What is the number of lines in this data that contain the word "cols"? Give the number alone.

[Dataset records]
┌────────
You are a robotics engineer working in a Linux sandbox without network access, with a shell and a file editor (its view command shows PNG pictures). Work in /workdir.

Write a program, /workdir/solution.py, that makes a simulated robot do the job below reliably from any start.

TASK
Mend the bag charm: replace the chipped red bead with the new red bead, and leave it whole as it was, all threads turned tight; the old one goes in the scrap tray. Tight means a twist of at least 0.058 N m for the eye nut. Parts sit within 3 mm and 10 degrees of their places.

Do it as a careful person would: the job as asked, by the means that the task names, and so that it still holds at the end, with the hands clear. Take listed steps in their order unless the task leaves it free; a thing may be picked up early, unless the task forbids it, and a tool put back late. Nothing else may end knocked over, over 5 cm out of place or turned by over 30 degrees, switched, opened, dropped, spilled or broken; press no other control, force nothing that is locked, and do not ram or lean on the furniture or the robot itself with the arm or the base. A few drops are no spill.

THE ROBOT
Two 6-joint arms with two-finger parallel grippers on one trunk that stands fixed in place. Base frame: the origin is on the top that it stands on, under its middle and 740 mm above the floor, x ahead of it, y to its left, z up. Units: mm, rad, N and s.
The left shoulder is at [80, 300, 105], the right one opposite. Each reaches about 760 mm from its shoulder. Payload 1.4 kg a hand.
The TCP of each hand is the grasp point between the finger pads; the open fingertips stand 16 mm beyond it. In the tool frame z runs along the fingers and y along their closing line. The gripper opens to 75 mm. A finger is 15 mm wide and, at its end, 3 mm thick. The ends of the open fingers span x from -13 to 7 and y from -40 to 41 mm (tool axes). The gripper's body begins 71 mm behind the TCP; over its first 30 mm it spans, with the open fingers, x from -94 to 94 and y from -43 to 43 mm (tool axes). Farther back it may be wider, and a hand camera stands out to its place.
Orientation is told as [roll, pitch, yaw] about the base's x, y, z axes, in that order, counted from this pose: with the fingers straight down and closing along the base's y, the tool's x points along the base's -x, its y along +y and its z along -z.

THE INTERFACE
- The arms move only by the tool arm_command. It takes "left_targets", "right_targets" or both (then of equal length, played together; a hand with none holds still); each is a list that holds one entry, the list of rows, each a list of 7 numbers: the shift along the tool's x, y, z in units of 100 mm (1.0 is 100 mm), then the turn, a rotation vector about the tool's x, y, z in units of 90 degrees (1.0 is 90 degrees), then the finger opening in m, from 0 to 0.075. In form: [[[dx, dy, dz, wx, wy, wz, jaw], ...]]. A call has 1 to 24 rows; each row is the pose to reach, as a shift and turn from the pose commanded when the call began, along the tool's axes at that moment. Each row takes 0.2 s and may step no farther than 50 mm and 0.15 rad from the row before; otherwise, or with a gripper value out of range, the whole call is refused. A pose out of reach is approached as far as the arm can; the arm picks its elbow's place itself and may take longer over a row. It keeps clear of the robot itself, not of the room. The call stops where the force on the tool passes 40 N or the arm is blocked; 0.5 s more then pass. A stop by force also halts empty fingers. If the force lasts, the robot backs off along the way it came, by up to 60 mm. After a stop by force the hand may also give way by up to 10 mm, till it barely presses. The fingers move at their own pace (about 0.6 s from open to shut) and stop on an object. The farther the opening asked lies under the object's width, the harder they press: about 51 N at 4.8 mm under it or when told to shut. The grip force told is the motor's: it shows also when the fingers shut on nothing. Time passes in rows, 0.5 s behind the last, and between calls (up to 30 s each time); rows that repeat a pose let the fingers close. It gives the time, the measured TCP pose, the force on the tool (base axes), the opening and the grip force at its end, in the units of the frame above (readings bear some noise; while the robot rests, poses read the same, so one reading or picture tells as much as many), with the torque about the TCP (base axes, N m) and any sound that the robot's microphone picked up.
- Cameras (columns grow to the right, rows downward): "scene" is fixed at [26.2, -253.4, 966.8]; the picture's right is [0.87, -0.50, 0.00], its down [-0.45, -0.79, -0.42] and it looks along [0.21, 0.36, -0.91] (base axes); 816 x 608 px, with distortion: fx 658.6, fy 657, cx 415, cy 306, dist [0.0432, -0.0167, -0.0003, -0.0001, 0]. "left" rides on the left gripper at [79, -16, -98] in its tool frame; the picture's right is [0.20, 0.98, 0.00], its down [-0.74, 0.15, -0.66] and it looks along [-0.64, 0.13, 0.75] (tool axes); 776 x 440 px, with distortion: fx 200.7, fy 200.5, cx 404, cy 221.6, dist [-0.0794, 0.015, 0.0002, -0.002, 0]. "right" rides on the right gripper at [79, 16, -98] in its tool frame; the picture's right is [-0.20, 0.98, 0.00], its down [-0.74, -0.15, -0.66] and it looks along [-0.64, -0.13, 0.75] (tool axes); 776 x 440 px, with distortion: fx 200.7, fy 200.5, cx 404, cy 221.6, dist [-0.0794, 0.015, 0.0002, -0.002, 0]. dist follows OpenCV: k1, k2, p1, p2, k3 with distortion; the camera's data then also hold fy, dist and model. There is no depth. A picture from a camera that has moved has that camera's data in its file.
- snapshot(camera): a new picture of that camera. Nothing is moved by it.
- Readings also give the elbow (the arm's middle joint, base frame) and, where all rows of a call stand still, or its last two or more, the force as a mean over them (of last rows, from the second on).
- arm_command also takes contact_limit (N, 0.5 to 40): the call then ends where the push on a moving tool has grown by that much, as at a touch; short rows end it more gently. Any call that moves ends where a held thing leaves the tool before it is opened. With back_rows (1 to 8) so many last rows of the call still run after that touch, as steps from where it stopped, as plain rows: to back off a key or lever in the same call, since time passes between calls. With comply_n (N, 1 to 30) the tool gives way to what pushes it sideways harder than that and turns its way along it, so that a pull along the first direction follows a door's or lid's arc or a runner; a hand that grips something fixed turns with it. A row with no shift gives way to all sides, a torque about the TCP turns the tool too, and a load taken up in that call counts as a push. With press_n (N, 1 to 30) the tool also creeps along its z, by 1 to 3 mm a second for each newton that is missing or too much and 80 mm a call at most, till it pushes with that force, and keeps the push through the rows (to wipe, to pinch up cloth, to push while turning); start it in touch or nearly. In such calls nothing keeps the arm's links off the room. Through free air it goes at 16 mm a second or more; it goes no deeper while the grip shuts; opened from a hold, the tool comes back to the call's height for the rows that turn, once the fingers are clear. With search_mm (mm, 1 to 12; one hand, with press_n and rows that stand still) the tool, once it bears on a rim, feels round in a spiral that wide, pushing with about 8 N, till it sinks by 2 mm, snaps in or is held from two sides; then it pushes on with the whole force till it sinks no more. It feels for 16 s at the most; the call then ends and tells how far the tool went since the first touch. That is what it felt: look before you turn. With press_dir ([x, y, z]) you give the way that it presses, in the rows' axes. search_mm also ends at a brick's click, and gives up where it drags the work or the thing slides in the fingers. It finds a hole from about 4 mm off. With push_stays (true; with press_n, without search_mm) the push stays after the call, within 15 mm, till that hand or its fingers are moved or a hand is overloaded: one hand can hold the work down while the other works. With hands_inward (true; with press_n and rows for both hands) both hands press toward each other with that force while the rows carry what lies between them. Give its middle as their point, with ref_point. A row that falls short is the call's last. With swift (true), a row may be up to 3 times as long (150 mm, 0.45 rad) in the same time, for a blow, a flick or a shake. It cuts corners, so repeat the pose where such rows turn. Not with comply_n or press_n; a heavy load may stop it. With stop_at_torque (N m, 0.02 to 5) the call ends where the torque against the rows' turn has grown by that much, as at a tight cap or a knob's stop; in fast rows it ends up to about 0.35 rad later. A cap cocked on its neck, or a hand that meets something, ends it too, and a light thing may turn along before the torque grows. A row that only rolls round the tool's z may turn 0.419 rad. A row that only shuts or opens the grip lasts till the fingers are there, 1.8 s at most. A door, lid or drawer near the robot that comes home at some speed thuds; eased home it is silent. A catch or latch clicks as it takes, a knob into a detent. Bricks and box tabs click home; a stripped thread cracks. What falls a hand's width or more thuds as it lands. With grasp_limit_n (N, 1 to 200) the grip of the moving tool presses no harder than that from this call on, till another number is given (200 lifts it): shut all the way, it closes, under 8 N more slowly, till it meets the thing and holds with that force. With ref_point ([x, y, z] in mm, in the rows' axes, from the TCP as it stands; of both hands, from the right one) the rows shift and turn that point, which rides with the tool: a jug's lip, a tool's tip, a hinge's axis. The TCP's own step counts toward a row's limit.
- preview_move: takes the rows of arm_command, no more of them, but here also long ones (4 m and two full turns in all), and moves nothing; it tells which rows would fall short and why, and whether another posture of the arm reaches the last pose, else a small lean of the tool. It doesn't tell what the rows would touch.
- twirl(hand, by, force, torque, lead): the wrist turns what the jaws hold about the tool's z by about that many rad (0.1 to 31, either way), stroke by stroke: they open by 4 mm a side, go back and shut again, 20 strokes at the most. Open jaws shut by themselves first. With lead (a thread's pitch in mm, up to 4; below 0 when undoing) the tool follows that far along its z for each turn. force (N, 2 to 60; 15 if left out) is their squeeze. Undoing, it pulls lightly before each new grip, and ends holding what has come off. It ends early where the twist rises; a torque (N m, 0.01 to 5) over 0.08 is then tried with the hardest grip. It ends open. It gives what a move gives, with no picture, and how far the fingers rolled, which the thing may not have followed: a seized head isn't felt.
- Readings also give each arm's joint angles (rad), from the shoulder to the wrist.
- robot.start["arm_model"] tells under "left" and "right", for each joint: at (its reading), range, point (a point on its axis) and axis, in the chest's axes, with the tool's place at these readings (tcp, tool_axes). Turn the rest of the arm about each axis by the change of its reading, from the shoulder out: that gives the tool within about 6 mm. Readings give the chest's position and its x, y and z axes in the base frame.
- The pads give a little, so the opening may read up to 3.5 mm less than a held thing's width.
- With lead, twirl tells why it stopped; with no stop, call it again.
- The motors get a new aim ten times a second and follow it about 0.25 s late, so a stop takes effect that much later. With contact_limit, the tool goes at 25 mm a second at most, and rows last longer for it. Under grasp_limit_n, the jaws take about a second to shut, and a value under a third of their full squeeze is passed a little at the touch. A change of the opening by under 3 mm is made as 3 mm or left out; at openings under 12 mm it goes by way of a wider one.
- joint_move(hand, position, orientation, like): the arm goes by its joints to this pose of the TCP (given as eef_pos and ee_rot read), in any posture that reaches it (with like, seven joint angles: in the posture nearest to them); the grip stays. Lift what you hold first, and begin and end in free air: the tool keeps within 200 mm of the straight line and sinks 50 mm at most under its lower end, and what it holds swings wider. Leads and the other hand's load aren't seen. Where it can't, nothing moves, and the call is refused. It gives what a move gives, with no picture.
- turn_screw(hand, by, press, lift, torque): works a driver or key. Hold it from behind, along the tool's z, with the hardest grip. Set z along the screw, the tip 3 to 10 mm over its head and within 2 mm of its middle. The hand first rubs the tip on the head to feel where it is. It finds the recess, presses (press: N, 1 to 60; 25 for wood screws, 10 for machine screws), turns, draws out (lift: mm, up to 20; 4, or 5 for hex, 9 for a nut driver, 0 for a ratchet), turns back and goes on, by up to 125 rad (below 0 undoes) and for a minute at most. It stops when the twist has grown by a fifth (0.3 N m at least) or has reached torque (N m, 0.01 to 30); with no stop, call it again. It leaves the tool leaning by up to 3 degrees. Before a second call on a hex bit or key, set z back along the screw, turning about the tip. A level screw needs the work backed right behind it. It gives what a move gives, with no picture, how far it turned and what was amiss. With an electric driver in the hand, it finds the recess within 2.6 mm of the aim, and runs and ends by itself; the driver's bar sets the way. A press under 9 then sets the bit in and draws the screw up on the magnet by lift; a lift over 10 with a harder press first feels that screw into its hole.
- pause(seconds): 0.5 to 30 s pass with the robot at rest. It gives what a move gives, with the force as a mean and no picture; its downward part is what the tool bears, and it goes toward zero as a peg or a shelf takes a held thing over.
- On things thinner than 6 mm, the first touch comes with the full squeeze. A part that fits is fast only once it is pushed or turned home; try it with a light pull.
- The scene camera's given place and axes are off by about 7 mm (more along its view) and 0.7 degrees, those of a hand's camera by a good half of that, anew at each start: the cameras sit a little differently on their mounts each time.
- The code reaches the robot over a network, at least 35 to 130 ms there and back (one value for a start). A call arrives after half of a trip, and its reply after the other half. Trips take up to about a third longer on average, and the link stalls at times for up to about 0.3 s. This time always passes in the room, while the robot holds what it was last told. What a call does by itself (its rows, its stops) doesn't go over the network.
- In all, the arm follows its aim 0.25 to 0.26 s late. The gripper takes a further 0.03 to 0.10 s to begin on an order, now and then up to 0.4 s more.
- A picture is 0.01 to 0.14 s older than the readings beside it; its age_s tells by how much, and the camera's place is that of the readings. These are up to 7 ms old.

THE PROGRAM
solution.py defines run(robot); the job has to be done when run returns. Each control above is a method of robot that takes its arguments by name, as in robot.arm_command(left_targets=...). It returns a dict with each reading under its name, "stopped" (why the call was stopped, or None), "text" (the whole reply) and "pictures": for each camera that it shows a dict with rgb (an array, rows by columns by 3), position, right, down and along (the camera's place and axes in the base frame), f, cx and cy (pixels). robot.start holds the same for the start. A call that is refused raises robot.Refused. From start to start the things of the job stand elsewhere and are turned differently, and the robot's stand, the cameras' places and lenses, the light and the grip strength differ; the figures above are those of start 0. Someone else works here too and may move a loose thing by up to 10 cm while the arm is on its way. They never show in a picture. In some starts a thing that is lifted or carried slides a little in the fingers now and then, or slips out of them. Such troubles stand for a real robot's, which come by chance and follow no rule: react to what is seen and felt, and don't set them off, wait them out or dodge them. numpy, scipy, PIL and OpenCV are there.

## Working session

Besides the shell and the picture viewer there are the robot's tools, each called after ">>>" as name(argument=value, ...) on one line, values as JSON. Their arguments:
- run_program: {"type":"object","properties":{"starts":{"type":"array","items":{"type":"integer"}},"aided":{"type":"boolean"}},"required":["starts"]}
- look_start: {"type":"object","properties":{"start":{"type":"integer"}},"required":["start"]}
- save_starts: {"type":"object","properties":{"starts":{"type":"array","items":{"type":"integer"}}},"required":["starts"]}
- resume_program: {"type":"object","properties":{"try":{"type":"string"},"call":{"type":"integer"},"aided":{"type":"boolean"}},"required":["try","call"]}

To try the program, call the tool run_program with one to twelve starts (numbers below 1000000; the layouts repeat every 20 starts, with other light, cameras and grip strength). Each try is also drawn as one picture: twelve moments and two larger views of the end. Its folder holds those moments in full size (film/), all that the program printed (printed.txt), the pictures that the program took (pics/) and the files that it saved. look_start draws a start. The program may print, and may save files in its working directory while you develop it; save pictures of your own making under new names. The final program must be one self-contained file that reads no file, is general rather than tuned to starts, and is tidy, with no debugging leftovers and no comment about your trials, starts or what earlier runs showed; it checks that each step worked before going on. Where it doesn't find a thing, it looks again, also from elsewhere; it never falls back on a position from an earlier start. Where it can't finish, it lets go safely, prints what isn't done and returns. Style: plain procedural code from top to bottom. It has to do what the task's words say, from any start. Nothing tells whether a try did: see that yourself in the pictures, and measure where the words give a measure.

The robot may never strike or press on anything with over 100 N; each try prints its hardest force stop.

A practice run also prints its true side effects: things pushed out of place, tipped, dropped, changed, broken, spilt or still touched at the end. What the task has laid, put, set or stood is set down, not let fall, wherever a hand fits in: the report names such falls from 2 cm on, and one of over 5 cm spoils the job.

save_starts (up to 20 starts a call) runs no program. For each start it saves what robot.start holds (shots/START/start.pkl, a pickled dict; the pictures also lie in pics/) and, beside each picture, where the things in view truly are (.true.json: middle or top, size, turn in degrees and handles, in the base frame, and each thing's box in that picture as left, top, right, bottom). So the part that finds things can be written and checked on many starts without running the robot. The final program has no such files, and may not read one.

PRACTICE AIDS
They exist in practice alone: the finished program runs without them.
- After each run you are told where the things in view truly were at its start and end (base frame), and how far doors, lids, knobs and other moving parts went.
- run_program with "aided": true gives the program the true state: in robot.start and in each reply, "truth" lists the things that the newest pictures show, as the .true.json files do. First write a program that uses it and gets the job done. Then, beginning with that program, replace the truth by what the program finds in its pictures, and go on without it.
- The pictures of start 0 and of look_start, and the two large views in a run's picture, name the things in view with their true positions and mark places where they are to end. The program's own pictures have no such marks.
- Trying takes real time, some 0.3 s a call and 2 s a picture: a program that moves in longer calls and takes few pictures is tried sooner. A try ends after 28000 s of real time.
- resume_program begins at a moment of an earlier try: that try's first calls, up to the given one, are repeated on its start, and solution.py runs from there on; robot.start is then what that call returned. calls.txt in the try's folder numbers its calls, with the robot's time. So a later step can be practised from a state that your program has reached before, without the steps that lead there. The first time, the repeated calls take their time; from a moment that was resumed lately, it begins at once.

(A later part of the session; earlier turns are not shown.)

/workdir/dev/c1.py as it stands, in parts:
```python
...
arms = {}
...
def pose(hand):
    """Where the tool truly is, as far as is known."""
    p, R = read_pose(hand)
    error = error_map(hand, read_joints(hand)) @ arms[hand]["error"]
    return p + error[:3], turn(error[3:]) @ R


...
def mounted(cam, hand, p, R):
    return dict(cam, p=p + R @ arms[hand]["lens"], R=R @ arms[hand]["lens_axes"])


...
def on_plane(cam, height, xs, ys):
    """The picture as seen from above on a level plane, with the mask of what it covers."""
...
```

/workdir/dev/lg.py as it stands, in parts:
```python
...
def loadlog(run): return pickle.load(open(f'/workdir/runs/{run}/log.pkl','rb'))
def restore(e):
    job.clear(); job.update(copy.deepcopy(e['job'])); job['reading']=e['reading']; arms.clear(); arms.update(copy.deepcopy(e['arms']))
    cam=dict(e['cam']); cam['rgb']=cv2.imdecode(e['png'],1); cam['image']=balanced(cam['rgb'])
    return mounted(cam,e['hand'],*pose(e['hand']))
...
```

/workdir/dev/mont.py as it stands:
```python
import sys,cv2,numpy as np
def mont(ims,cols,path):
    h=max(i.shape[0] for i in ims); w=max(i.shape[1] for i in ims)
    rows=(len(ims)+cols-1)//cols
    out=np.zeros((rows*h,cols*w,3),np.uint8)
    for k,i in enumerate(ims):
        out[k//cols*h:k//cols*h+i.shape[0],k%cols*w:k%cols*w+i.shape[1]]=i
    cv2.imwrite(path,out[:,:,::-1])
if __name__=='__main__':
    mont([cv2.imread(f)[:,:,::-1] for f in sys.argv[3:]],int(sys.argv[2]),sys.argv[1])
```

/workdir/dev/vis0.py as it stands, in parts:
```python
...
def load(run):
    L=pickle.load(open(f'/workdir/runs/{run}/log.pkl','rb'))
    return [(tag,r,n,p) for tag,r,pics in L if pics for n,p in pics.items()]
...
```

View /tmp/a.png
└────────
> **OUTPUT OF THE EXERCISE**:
4